Trick 5: Drawing simultaneously vs one by one Drawing 2 cards simultaneously = drawing 2 cards one by one without replacement. The math is the same. Use combinations for simultaneous, sequential multiplication for one-by-one.
Worked Examples
Example 1: Coin Problem
4 coins are tossed. Find P(exactly 2 heads).
Total outcomes = 2⁴ = 16 Favorable (exactly 2 heads) = 4C2 = 6
P = 6/16 = 3/8
Example 2: Two Dice Problem
Two dice are rolled. Find P(sum > 9).
Sum = 10: (4,6), (5,5), (6,4) → 3 ways Sum = 11: (5,6), (6,5) → 2 ways Sum = 12: (6,6) → 1 way
Total favorable = 6
P = 6/36 = 1/6
Example 3: Card Problem
Two cards are drawn from a deck. Find P(both are red).
Red cards = 26
P = 26C2 / 52C2 = (26 × 25/2) / (52 × 51/2) = 325/1326 = 25/102
Step by step (sequential): P(1st red) × P(2nd red | 1st red) = 26/52 × 25/51 = 25/102. Same answer!
Example 4: At Least One Problem
A die is rolled 3 times. Find P(at least one 6).
P(no 6 in a single roll) = 5/6
P(no 6 in 3 rolls) = (5/6)³ = 125/216
P(at least one 6) = 1 − 125/216 = 91/216
Example 5: Mixed Problem
From a well-shuffled deck, 3 cards are drawn. What is the probability that all 3 are face cards?
Face cards = 12
P = 12C3 / 52C3 = 220 / 22100 = 1/100.45…
Let’s compute exactly: 12C3 = (12 × 11 × 10)/6 = 220. 52C3 = (52 × 51 × 50)/6 = 22100.
P = 220/22100 = 22/2210 = 11/1105
The Birthday Problem (Fun Bonus)
This is a famous probability puzzle: In a group of 23 people, there’s a greater than 50% chance that two people share a birthday. Sounds wild, right?
Here’s the logic: P(all different birthdays) = 365/365 × 364/365 × 363/365 × … × 343/365
For 23 people, this product works out to about 0.493, so P(at least one shared birthday) = 1 − 0.493 ≈ 0.507 or 50.7%.
At 50 people, the probability jumps to about 97%. Our intuition is terrible at this — which is exactly why probability is so important to study!
Common Exam Variations
- Two dice sum problems — P(sum = k), P(sum > k), P(sum is prime)

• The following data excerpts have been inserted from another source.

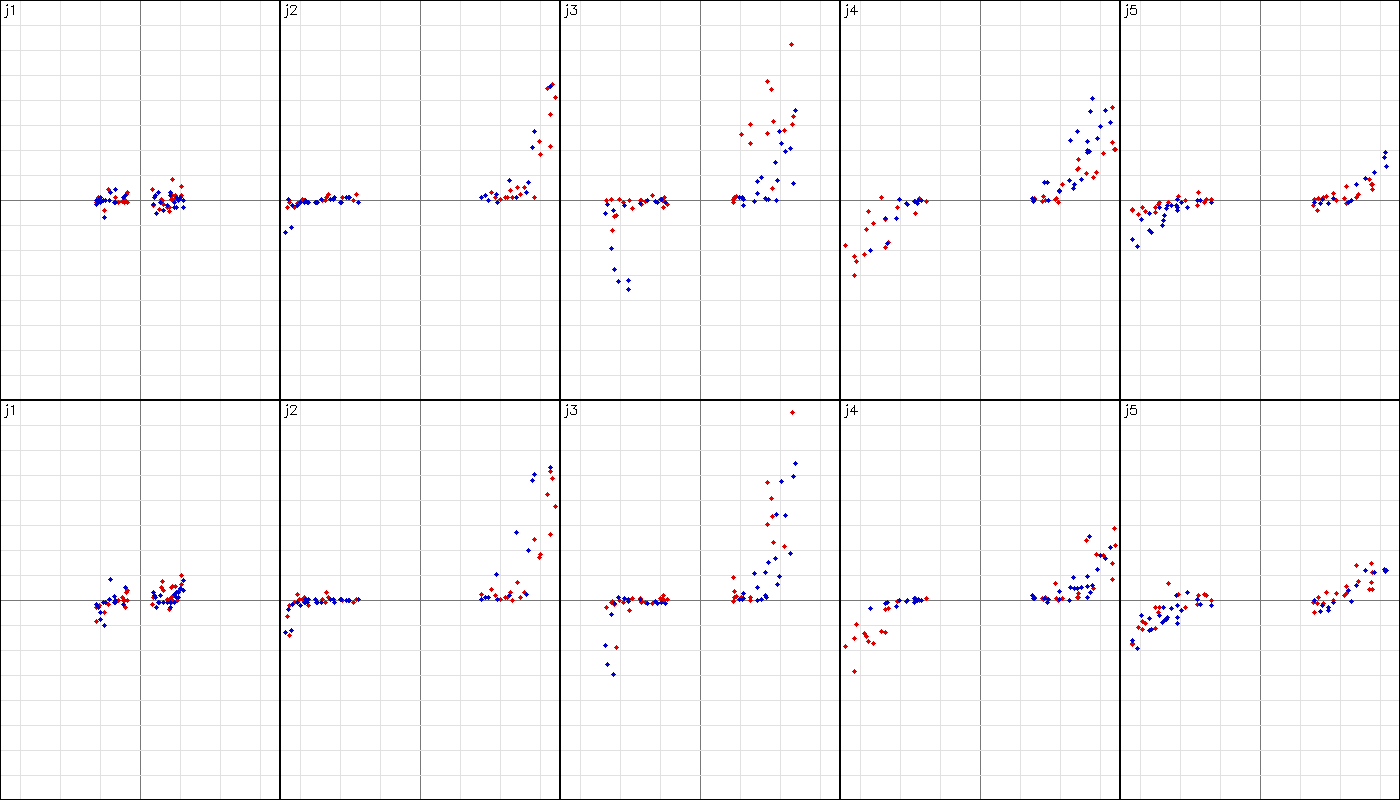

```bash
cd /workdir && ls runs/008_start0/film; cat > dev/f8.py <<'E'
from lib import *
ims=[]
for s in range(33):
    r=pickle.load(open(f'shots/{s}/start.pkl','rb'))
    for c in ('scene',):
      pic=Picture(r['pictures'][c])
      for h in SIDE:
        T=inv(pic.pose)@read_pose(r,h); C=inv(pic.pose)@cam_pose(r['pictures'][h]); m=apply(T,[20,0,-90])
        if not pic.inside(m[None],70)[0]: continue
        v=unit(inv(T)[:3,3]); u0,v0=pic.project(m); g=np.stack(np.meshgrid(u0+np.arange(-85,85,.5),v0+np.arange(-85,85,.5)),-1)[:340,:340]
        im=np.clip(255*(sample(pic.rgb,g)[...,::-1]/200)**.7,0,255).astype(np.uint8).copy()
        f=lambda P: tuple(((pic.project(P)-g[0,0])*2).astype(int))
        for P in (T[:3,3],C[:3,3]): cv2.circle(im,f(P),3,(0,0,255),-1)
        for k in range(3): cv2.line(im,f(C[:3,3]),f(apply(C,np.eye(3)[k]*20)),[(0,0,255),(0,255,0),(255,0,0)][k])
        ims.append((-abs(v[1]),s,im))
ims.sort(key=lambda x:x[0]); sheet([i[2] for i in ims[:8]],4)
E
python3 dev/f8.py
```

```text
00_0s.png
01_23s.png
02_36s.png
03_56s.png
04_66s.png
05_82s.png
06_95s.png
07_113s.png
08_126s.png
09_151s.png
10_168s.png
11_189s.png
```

- Card drawing — with specific suit/rank constraints, with or without replacement
- Coin sequences — P(exactly r heads in n tosses), P(at least r heads)
- Bag problems — balls of different colors, drawing with/without replacement
- Conditional dice — “given that the sum is even, find P(both are same)“
Practice Problems
Q1: Two dice are rolled. Find the probability that the product of the numbers is 12.
Q2: 5 coins are tossed simultaneously. Find P(at least 4 heads).
Q3: From a deck of 52 cards, two cards are drawn without replacement. Find the probability that one is a spade and the other is a heart.
Answers
A1: Pairs giving product 12: (2,6), (3,4), (4,3), (6,2) → 4 favorable outcomes. P = 4/36 = 1/9.
A2: P(at least 4 heads) = P(4 heads) + P(5 heads) = 5C4/2⁵ + 5C5/2⁵ = 5/32 + 1/32 = 6/32 = 3/16.
A3: Ways to pick 1 spade and 1 heart = 13C1 × 13C1 = 169. Total ways = 52C2 = 1326. P = 169/1326 = 13/102.